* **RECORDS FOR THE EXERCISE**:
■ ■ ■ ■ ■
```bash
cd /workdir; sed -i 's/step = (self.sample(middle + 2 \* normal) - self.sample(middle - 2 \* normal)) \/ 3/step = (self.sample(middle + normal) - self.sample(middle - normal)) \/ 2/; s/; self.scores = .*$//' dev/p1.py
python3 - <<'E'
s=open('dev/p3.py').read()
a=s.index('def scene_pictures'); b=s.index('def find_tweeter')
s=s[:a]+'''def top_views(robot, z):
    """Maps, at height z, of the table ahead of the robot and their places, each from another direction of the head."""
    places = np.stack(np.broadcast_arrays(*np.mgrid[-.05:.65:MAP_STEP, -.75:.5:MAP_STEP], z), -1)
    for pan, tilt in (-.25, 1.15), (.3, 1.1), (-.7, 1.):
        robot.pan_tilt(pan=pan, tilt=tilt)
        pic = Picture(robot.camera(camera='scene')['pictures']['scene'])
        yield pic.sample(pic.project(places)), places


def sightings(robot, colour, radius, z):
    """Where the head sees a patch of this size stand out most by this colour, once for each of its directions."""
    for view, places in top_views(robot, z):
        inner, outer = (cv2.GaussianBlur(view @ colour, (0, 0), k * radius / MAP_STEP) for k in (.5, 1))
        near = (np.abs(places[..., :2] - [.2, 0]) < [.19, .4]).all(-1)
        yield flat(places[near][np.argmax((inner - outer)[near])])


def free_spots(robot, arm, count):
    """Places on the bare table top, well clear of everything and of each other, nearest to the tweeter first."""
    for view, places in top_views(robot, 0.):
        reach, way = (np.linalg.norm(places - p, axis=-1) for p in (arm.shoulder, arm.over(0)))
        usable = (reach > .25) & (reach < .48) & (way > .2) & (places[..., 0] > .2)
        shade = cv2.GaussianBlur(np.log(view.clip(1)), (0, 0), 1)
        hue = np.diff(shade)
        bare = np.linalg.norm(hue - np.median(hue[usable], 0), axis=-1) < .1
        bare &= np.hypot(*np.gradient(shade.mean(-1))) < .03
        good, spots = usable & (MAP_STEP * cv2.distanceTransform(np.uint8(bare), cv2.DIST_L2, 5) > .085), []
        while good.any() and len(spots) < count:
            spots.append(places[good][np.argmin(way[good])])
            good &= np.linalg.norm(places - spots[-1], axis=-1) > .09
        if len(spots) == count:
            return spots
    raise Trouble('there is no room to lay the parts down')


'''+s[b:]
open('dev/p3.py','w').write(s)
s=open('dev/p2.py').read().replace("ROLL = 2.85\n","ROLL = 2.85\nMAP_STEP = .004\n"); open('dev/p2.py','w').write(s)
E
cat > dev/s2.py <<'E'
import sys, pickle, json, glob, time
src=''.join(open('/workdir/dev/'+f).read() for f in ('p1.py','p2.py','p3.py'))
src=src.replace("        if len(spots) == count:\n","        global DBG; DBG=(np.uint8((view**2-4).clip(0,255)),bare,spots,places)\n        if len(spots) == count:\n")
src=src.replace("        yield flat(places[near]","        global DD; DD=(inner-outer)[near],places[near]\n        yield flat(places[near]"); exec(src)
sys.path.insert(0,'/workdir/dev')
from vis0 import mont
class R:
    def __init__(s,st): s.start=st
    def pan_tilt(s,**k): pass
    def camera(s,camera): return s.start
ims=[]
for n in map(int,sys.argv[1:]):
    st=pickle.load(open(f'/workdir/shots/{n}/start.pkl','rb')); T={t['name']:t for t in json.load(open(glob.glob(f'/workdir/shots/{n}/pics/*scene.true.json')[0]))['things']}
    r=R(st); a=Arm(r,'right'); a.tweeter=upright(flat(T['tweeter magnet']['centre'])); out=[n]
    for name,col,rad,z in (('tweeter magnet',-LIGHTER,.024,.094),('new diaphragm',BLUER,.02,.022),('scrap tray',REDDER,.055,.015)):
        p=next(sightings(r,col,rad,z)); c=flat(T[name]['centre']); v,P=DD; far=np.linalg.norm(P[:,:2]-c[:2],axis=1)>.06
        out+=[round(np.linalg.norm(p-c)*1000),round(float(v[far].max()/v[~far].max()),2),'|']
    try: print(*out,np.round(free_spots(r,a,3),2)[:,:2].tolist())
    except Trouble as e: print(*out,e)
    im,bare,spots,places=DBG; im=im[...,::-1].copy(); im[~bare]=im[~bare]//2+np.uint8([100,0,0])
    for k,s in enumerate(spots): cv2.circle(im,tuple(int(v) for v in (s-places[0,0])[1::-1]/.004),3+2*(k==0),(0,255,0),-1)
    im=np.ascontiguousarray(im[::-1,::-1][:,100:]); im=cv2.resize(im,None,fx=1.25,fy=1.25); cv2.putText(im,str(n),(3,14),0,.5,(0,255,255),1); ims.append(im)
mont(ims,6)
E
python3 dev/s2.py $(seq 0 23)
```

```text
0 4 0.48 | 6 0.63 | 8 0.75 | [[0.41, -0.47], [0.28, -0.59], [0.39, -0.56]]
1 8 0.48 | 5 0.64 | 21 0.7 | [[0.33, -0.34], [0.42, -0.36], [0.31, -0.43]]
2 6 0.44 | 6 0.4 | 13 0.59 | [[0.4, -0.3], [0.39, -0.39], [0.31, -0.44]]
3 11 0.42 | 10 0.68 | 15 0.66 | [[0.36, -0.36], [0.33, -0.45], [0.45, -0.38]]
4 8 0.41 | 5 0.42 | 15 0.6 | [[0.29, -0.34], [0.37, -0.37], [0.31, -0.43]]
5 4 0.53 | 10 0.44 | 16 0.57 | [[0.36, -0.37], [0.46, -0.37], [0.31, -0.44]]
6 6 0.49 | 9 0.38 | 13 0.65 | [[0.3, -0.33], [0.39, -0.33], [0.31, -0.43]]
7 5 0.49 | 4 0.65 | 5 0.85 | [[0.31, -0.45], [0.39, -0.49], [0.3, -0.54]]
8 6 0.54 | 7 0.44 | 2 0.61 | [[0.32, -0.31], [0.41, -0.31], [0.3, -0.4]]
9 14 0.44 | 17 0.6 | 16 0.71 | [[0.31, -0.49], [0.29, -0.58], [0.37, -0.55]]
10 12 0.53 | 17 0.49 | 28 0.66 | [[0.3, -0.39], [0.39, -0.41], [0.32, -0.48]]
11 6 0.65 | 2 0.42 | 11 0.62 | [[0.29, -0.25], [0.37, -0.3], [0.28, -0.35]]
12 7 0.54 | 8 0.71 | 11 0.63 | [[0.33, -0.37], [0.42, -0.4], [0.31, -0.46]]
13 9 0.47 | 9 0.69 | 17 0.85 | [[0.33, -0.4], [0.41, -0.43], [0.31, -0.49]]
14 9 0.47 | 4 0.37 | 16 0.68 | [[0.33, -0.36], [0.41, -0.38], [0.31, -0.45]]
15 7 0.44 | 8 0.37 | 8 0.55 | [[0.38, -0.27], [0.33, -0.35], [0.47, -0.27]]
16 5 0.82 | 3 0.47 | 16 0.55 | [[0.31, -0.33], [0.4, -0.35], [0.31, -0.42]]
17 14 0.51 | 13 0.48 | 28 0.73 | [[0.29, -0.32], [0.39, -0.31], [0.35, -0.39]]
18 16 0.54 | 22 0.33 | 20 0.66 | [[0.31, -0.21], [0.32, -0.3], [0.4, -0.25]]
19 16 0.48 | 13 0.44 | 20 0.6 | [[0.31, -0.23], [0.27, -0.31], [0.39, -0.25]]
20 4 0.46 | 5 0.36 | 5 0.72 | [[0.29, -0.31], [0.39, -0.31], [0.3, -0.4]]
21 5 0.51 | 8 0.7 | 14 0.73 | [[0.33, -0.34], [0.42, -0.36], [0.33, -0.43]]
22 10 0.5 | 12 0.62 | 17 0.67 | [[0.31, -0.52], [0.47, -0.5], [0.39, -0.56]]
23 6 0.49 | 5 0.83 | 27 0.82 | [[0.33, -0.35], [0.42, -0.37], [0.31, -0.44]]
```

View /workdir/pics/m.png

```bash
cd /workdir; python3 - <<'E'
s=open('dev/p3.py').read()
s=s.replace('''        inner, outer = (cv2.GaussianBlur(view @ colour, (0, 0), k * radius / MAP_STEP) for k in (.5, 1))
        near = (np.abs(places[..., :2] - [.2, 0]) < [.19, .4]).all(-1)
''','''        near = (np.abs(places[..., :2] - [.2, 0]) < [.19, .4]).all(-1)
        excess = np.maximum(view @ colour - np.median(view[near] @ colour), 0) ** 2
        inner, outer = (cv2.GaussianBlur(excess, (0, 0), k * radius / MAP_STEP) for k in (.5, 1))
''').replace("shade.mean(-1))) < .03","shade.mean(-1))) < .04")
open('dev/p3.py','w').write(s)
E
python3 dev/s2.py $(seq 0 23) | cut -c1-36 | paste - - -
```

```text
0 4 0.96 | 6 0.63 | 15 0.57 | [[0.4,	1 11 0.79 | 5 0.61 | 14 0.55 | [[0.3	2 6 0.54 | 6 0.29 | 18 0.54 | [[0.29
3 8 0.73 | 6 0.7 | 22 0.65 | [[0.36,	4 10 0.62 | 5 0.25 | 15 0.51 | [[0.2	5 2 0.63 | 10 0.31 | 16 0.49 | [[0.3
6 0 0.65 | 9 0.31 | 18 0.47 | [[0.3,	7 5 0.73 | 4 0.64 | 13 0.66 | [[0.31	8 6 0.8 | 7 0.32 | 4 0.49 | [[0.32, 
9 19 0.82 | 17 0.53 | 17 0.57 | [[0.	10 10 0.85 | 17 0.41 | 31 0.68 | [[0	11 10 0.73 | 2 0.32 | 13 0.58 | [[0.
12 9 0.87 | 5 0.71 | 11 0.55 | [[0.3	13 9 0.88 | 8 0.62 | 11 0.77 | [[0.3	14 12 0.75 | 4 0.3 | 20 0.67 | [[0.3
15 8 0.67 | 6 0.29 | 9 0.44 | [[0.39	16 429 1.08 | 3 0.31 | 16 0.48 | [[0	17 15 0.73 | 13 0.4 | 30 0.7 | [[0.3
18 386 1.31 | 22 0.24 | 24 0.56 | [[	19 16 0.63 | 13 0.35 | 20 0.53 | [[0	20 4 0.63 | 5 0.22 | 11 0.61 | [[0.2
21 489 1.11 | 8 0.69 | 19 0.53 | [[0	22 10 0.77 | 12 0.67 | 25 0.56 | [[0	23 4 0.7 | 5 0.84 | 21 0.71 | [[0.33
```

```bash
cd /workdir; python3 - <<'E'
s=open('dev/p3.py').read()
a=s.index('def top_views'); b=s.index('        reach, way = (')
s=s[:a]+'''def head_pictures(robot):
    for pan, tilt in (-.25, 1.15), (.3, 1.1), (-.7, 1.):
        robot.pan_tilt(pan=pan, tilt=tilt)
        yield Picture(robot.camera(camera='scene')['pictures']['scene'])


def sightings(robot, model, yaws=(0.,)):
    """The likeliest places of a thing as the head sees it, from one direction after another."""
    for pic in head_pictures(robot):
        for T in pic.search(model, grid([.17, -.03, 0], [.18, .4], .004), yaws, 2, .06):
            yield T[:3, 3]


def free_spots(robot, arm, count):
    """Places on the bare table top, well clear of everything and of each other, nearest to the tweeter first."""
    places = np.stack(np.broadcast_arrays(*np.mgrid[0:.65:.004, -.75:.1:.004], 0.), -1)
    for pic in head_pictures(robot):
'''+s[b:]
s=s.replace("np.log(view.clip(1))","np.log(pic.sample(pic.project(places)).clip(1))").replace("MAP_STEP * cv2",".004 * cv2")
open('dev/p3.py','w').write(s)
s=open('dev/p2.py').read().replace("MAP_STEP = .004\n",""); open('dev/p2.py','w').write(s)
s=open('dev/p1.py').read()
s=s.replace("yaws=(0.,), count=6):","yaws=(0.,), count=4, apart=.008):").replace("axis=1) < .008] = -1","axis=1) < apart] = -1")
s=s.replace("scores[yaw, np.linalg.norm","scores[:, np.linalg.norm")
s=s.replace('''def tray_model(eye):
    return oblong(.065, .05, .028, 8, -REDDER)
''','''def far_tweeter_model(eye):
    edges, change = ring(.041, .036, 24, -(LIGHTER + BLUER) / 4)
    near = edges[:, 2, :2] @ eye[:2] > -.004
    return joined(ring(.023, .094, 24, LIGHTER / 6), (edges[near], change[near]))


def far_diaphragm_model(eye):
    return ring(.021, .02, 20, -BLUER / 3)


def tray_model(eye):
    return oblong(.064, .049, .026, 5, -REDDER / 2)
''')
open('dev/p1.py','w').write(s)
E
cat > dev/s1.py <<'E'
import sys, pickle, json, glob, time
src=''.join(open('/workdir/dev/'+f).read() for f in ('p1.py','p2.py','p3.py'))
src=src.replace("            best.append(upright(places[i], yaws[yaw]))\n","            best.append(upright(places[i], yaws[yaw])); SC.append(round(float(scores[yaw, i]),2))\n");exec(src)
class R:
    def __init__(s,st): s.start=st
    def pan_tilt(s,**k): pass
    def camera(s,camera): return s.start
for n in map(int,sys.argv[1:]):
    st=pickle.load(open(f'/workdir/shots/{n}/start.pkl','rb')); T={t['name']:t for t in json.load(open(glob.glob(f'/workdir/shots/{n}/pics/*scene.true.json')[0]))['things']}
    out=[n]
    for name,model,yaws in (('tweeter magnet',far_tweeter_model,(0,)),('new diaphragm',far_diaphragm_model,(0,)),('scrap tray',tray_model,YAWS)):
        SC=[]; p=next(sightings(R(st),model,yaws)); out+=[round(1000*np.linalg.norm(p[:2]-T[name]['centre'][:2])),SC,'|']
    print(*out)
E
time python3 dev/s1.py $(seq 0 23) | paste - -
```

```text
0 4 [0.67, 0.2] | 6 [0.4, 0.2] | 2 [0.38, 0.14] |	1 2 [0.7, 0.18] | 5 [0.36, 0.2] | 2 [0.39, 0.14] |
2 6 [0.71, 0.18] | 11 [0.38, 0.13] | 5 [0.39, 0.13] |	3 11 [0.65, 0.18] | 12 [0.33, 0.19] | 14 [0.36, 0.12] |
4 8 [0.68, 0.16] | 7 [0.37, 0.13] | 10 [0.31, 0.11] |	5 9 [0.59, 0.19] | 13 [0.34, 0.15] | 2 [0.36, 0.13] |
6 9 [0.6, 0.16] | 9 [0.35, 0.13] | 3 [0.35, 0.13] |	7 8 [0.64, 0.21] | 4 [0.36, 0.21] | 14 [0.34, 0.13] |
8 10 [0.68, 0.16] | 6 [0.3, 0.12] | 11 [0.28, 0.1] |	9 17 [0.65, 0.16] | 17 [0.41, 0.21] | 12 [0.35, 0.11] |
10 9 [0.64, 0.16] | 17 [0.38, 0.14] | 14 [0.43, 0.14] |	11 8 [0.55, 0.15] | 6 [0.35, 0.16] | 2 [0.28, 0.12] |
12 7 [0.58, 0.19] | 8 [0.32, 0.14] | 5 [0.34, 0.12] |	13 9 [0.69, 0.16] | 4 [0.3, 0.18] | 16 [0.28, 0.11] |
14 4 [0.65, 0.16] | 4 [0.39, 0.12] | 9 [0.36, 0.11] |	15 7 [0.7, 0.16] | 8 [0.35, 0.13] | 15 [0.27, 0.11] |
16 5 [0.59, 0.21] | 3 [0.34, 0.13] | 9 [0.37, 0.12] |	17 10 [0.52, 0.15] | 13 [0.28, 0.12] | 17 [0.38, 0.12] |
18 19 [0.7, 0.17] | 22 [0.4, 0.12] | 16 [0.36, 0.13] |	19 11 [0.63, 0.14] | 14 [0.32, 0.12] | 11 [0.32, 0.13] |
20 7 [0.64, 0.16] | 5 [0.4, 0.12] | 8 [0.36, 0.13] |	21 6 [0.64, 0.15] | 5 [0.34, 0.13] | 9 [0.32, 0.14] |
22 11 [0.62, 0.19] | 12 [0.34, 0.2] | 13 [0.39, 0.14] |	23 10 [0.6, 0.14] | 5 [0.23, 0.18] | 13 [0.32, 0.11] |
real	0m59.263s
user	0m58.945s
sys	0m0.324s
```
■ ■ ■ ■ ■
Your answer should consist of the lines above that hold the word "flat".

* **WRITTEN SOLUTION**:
        yield flat(places[near][np.argmax((inner - outer)[near])])
src=src.replace("        yield flat(places[near]","        global DD; DD=(inner-outer)[near],places[near]\n        yield flat(places[near]"); exec(src)
    r=R(st); a=Arm(r,'right'); a.tweeter=upright(flat(T['tweeter magnet']['centre'])); out=[n]
        p=next(sightings(r,col,rad,z)); c=flat(T[name]['centre']); v,P=DD; far=np.linalg.norm(P[:,:2]-c[:2],axis=1)>.06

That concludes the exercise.